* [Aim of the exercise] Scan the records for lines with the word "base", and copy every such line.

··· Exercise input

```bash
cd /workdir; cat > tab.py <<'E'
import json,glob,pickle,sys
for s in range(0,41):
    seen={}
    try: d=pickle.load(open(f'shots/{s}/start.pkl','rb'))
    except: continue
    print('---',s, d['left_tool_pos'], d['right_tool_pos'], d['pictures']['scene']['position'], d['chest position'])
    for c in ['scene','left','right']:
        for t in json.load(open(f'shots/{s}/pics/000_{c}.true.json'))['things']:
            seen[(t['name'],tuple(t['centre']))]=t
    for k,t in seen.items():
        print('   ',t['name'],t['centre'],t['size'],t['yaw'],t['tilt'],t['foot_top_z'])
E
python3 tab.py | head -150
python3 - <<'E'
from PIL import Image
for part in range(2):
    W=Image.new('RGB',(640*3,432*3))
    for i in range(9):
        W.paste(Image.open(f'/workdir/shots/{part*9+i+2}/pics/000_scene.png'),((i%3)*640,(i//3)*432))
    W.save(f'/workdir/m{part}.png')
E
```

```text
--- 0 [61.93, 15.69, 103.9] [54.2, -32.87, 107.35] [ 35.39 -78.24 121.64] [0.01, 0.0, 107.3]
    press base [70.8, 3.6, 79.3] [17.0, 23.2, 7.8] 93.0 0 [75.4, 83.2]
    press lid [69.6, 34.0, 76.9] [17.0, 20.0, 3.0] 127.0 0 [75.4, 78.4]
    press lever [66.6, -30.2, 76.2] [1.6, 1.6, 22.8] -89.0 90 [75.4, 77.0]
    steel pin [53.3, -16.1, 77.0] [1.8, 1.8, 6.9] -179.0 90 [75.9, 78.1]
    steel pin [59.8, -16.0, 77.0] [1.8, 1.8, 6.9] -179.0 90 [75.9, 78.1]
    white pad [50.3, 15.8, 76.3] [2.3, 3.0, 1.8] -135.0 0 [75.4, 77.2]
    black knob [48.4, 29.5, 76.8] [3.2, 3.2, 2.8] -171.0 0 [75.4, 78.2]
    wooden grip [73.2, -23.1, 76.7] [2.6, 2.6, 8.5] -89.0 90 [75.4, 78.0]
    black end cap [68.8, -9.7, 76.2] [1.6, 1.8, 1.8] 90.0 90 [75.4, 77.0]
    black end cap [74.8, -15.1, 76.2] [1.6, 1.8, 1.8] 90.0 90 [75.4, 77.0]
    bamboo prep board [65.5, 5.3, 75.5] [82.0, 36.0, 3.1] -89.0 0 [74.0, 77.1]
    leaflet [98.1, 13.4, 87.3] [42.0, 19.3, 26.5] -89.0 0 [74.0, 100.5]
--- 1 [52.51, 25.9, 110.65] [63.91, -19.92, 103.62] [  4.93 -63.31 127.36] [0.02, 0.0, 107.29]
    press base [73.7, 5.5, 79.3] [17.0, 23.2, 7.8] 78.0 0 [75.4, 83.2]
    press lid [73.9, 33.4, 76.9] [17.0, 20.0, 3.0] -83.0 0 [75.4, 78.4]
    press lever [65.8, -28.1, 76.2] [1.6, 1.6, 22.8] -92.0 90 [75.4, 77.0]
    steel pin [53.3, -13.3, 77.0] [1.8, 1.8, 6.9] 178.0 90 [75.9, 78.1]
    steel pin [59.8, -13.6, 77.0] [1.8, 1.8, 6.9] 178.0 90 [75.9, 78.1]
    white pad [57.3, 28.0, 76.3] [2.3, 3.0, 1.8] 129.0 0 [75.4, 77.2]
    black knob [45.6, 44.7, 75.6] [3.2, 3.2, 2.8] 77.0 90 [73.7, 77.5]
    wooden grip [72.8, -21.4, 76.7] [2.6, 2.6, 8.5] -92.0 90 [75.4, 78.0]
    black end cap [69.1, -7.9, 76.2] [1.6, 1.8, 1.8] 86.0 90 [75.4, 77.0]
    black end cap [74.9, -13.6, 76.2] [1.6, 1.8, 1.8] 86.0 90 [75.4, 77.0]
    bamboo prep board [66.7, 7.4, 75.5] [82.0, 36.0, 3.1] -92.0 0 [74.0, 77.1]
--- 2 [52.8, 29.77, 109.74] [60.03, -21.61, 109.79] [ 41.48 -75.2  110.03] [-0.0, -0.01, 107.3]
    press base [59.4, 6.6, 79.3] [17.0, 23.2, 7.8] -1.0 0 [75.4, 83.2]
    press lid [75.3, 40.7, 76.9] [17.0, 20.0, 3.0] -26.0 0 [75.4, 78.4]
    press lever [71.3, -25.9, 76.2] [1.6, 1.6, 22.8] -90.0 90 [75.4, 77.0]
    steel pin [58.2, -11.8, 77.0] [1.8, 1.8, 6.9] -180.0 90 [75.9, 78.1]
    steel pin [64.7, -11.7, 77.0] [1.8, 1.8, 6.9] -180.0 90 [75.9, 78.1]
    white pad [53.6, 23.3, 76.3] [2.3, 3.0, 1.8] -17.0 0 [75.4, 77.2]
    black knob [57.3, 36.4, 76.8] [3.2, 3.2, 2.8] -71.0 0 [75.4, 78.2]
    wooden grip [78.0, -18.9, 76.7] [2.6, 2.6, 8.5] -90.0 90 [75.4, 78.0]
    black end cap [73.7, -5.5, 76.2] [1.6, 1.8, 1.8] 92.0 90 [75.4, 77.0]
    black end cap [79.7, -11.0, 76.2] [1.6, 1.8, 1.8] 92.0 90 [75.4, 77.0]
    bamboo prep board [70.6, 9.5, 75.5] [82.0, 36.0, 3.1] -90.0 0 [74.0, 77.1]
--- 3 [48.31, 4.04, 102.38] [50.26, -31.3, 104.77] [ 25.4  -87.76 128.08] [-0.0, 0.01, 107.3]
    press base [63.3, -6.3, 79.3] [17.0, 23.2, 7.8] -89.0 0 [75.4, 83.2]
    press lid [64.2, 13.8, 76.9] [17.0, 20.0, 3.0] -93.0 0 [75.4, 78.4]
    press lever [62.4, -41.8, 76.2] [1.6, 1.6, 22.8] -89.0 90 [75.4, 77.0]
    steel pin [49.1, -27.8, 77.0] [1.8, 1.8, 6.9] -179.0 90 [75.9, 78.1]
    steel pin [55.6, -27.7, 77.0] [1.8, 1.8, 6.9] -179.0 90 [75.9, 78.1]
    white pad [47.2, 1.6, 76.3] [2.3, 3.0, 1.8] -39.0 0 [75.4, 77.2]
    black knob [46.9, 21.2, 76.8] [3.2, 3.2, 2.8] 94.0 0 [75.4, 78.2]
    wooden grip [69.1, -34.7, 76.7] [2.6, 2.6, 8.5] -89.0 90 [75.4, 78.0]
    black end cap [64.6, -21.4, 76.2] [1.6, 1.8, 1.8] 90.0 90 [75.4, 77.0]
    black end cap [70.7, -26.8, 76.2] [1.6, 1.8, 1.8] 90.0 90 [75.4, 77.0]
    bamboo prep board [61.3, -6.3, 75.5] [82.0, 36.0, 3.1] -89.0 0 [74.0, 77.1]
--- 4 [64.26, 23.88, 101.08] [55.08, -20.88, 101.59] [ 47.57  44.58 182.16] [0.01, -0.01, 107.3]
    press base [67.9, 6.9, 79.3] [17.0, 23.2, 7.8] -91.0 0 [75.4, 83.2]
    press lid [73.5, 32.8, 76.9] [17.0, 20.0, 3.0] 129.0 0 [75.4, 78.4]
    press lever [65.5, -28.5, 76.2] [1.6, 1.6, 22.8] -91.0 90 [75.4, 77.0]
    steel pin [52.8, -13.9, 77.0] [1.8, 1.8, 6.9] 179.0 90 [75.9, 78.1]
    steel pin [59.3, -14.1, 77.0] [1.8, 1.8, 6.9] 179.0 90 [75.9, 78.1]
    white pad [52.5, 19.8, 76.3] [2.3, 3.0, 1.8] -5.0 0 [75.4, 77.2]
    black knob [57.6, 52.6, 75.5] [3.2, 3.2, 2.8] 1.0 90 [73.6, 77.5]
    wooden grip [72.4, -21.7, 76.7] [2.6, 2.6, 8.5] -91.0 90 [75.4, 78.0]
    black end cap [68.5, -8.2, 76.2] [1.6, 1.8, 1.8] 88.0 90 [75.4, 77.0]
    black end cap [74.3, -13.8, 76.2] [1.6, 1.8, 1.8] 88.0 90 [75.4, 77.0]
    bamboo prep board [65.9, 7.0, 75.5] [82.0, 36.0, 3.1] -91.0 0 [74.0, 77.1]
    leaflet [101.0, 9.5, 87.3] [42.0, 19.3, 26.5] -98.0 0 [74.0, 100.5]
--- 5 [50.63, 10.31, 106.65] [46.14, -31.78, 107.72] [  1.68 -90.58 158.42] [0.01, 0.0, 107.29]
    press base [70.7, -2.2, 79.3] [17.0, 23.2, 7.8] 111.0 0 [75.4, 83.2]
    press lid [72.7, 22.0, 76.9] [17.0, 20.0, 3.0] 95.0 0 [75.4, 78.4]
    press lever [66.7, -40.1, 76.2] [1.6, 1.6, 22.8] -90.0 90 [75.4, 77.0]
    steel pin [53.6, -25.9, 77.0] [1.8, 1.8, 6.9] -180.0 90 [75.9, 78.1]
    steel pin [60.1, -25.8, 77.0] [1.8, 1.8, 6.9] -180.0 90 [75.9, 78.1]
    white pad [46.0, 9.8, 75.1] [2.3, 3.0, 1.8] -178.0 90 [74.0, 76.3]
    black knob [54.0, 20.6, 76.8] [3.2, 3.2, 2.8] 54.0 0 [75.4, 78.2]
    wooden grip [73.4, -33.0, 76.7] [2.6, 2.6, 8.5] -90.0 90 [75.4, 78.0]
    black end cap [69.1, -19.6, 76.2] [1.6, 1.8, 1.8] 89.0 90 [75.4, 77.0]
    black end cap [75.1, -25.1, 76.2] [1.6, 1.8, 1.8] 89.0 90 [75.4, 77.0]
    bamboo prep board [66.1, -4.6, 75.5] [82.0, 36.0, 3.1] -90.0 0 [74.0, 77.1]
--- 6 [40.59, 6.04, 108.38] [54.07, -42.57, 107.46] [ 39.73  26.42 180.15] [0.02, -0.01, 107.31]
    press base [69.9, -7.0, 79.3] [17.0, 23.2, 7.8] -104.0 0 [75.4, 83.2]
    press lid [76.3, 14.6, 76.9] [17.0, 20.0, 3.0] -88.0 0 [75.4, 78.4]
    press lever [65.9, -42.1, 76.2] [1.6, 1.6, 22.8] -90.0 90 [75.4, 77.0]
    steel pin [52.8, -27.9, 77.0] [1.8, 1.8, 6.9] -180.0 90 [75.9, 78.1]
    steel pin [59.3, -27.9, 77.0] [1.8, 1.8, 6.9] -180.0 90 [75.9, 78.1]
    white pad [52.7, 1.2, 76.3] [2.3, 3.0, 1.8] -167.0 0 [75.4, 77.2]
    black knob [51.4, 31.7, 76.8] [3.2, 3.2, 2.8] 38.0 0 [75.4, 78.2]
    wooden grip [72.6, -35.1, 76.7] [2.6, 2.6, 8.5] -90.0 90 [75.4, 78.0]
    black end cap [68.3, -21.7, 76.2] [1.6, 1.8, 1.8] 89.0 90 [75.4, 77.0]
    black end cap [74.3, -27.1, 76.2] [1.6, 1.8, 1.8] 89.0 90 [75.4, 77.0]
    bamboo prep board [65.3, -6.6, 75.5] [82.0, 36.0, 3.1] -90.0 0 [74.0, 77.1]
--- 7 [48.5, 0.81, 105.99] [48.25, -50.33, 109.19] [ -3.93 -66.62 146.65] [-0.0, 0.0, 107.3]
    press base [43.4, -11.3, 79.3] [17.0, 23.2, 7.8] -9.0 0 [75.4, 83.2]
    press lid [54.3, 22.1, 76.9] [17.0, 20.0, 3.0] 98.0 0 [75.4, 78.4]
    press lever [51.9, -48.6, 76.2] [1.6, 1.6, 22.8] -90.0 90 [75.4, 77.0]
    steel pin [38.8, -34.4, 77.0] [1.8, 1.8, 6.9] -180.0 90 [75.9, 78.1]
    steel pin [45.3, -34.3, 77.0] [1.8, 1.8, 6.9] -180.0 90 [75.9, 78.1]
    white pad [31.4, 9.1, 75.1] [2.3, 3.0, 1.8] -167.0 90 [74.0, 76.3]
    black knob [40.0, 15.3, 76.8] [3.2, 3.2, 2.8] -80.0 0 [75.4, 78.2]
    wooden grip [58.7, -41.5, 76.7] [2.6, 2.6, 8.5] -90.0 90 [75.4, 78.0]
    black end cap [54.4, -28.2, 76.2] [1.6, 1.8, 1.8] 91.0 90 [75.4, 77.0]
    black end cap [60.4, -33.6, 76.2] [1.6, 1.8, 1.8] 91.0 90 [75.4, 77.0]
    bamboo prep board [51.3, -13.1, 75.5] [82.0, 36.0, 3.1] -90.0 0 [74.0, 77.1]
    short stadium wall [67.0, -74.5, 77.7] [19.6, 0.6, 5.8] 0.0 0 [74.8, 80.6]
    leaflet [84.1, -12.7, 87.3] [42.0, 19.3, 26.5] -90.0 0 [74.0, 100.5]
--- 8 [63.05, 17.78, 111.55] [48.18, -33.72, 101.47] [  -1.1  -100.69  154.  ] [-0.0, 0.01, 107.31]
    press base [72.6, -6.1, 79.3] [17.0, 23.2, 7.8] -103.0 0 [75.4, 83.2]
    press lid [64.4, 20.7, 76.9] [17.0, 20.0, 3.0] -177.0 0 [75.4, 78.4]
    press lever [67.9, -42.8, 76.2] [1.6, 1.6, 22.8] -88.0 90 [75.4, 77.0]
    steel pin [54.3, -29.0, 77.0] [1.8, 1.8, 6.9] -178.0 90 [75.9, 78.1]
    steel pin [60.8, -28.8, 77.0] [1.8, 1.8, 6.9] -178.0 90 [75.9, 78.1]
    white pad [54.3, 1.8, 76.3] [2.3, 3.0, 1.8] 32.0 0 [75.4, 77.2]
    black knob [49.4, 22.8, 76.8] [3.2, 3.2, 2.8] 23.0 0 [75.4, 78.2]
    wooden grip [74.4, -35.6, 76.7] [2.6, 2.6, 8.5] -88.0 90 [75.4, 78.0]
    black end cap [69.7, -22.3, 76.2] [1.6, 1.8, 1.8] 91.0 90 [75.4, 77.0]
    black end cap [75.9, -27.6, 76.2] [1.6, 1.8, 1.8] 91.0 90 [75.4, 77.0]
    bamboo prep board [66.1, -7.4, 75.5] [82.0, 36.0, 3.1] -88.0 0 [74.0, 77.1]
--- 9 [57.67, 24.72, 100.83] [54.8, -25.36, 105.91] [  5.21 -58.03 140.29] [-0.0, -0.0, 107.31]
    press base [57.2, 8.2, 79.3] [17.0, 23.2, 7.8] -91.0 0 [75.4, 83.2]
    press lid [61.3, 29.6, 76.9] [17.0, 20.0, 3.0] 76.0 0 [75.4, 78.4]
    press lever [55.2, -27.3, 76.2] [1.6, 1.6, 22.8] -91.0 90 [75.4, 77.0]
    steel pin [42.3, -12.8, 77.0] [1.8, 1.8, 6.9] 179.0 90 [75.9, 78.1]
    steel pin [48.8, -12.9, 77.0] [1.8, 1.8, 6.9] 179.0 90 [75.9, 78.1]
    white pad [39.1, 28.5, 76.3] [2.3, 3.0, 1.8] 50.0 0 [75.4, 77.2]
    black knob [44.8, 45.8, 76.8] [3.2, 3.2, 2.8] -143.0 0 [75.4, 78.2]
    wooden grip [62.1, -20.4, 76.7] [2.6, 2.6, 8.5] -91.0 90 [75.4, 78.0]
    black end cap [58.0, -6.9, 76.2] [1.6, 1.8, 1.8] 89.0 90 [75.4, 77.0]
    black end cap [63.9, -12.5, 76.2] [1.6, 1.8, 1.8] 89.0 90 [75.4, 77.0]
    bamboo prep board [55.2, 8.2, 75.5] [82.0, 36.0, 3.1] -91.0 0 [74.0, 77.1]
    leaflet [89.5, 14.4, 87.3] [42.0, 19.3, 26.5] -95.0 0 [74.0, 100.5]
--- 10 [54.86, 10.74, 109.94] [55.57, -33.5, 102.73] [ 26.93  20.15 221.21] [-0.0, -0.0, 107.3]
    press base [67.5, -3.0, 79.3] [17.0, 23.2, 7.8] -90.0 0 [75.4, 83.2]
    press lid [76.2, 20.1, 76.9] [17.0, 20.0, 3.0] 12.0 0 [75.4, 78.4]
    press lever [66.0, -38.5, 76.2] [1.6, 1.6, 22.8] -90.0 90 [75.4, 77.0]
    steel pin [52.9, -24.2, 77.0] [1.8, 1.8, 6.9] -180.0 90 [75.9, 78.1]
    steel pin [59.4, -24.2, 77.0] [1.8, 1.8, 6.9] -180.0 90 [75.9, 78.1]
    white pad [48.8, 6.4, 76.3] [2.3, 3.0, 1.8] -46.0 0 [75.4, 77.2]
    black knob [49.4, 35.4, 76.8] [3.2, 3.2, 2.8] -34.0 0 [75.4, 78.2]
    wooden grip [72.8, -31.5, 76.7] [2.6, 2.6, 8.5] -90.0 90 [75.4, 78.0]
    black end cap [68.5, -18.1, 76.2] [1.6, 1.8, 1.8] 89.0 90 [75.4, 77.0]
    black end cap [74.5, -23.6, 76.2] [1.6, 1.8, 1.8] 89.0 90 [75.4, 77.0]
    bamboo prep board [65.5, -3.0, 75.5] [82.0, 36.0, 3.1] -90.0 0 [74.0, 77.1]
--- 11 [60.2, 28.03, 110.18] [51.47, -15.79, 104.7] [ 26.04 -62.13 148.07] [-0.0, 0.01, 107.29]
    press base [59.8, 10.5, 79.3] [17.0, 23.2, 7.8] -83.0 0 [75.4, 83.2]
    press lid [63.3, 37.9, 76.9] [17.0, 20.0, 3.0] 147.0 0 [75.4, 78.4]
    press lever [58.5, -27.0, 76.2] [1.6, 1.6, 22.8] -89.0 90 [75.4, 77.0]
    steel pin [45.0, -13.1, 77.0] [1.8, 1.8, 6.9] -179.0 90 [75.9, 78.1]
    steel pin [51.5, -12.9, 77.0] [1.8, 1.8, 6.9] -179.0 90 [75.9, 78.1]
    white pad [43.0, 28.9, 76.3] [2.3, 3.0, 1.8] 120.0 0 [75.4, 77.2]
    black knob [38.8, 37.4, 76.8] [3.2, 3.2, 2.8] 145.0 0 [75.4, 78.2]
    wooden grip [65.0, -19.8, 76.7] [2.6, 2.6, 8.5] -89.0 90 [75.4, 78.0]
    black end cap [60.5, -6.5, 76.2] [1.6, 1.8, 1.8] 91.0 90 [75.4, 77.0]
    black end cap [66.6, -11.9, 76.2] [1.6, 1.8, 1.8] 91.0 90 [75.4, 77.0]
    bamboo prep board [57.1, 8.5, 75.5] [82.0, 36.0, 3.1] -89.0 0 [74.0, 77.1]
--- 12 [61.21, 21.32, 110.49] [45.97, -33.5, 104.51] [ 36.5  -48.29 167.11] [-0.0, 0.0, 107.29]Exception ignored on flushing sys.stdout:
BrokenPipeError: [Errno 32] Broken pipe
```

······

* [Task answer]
    press base [70.8, 3.6, 79.3] [17.0, 23.2, 7.8] 93.0 0 [75.4, 83.2]
    press base [73.7, 5.5, 79.3] [17.0, 23.2, 7.8] 78.0 0 [75.4, 83.2]
    press base [59.4, 6.6, 79.3] [17.0, 23.2, 7.8] -1.0 0 [75.4, 83.2]
    press base [63.3, -6.3, 79.3] [17.0, 23.2, 7.8] -89.0 0 [75.4, 83.2]
    press base [67.9, 6.9, 79.3] [17.0, 23.2, 7.8] -91.0 0 [75.4, 83.2]
    press base [70.7, -2.2, 79.3] [17.0, 23.2, 7.8] 111.0 0 [75.4, 83.2]
    press base [69.9, -7.0, 79.3] [17.0, 23.2, 7.8] -104.0 0 [75.4, 83.2]
    press base [43.4, -11.3, 79.3] [17.0, 23.2, 7.8] -9.0 0 [75.4, 83.2]
    press base [72.6, -6.1, 79.3] [17.0, 23.2, 7.8] -103.0 0 [75.4, 83.2]
    press base [57.2, 8.2, 79.3] [17.0, 23.2, 7.8] -91.0 0 [75.4, 83.2]
    press base [67.5, -3.0, 79.3] [17.0, 23.2, 7.8] -90.0 0 [75.4, 83.2]
    press base [59.8, 10.5, 79.3] [17.0, 23.2, 7.8] -83.0 0 [75.4, 83.2]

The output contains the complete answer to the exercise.